O @ThalesPinheiro da PaPonline (o que ganhou a promoção) me pediu para fazer um programa que checasse se outro programa está rodando de tempos em tempos e, caso não estivesse, que o executasse de novo, em outras palavras, um watchdog.

Terminal 1 X 0 GUI

Terminal 1 X 0 GUI

Como o programa monitorado rodaria sob Linux e era um problema relativamente simples me propus a fazer o watchdog em shell script mesmo. Inicialmente pensei em fazer um script com fluxo de execução paralelo ao programa, fazendo uma verificação a cada intervalo de tempo de acordo com o que foi passado como parâmetro para o script.

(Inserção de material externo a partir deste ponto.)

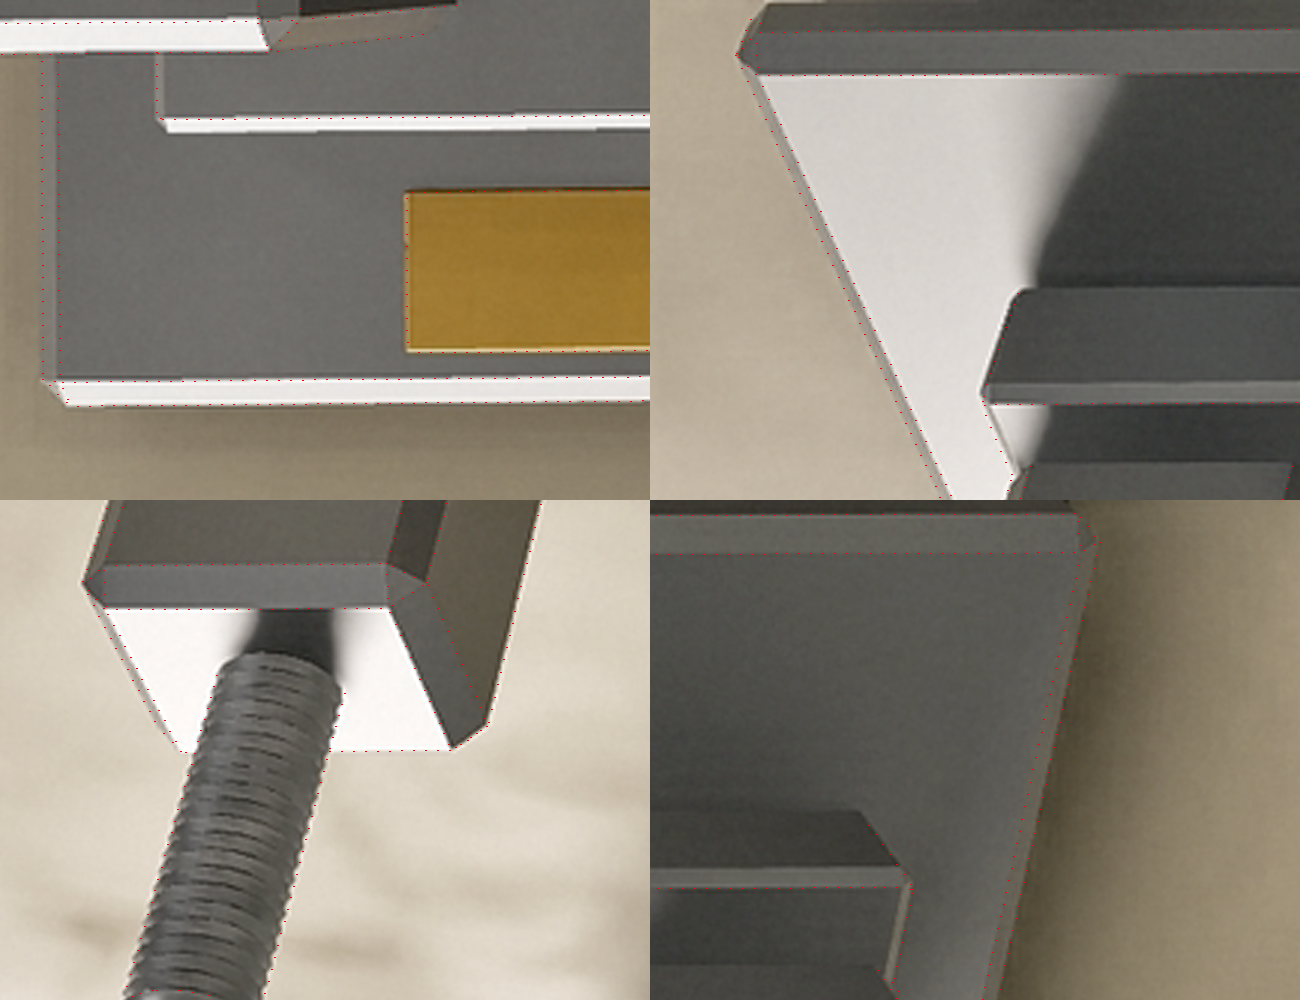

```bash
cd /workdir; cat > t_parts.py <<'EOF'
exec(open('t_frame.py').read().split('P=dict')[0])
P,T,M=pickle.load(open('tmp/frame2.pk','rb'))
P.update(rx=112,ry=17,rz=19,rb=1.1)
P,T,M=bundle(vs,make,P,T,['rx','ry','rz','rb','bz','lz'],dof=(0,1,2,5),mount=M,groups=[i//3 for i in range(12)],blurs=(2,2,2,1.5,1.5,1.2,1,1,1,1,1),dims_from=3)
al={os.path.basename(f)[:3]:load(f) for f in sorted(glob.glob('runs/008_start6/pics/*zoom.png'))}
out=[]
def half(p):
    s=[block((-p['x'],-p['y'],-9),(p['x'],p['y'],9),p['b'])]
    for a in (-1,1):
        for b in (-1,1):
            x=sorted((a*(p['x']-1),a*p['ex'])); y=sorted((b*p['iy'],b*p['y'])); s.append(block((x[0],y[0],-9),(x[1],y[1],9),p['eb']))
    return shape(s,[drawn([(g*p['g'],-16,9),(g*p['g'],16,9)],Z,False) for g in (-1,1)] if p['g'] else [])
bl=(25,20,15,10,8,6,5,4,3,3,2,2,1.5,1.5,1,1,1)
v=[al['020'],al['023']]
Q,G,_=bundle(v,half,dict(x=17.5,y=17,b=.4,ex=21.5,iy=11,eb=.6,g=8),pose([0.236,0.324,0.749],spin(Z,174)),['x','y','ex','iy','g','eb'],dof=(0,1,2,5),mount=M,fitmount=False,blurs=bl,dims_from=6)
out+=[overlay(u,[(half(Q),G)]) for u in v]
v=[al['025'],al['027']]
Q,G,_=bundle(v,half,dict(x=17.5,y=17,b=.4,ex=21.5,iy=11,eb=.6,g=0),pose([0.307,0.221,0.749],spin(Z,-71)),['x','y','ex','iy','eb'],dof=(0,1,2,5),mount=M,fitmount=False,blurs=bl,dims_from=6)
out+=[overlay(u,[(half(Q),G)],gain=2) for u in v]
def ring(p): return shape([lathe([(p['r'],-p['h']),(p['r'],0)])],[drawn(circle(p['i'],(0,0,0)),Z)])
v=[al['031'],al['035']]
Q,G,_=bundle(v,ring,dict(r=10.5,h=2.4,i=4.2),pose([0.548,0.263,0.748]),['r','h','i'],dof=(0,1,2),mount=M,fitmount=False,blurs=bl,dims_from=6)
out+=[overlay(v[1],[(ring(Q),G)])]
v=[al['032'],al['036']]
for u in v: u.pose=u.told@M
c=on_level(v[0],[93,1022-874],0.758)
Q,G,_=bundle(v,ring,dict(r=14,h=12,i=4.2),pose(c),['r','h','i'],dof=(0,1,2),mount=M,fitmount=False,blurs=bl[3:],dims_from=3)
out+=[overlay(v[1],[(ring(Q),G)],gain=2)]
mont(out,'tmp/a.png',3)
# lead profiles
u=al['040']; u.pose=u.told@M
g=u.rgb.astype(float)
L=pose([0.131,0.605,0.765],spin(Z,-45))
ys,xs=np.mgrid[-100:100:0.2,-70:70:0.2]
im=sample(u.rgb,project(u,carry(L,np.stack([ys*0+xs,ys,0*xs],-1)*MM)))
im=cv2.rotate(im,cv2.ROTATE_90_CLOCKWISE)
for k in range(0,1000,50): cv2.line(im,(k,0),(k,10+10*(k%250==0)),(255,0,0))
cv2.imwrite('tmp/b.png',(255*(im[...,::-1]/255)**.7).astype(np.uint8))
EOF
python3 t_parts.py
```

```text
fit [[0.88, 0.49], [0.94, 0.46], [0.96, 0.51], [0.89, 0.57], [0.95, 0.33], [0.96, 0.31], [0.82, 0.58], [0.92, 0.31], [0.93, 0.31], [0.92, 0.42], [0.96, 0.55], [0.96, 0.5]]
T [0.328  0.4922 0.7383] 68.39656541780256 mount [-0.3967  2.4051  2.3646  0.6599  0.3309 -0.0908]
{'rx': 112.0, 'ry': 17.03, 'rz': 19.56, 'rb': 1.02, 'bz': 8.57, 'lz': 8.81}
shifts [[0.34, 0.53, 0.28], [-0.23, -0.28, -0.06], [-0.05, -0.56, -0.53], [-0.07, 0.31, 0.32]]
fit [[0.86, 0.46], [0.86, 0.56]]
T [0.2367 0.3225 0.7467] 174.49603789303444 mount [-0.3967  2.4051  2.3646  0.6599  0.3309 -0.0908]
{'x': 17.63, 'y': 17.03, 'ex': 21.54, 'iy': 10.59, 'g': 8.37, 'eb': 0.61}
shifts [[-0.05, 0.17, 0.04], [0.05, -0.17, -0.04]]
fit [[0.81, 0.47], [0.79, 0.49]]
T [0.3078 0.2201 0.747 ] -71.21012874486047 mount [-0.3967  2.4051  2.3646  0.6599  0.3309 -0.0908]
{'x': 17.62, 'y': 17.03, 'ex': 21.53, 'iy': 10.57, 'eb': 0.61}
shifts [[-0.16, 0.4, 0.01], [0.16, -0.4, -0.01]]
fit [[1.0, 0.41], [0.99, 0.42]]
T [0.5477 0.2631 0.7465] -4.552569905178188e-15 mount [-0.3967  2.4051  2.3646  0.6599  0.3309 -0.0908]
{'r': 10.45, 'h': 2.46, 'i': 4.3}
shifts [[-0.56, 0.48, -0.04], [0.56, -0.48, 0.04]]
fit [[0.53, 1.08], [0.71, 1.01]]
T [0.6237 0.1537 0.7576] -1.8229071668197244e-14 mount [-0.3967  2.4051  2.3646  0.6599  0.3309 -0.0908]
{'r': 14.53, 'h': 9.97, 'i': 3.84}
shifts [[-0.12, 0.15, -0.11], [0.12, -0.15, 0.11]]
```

Com o script já pronto me ocorreu que recursividade seria bem melhor nesse caso, afinal ficar verificando uma coisa que o shell pode disparar, como um evento, é um trabalho bem idiota. O resultado ficou assim (parecido com um outro programa bem famoso):

#!/bin/bash
x=$*;:(){ $x;:;};:

Entendeu? Não?! Eu explico. A primeira linha do programa é só pra indicar ao terminal que aquele arquivo deve ser executado com o bash, o shell favorito de 11/10 linuxeiros. Na linha de baixo eu declaro uma variável x que recebe os parâmetros passados ao script, que é o comando a ser executado. Por exemplo:

$ ./watchdog.sh servidor_xyz -porta 8080

No exemplo o conteúdo de x é igual a “servidor_xyz -porta 8080“. Mais adiante eu defino a função : (dois pontos) que é basicamente uma função que executa o comando passado ao script e quando a execução termina, por qualquer motivo, a função faz recursividade, ou seja, chama ela mesma. Após encerrar a declaração da função eu a executo e pronto, acabou o programa.

Sintaxe, sintaxe; algoritmos à parte. Se você não conhece shell script pode ser que alguma coisa não tenha ficado clara, mas o objetivo deste artigo não é ensinar shell script. Aqui você encontra alguns cheatsheets que podem te ajudar a entender melhor a sintaxe.

O resultado não é perfeito. Se você quiser encerrar o script pode ser que não consiga e precise matar o terminal que o chamou para pará-lo, mas como eu o fiz na intenção de ser algo bem simples acho que não há necessidade de me preocupar com isso. Em alguns casos isso pode se tornar uma feature, tipo, ao rodar um fork bomb. :)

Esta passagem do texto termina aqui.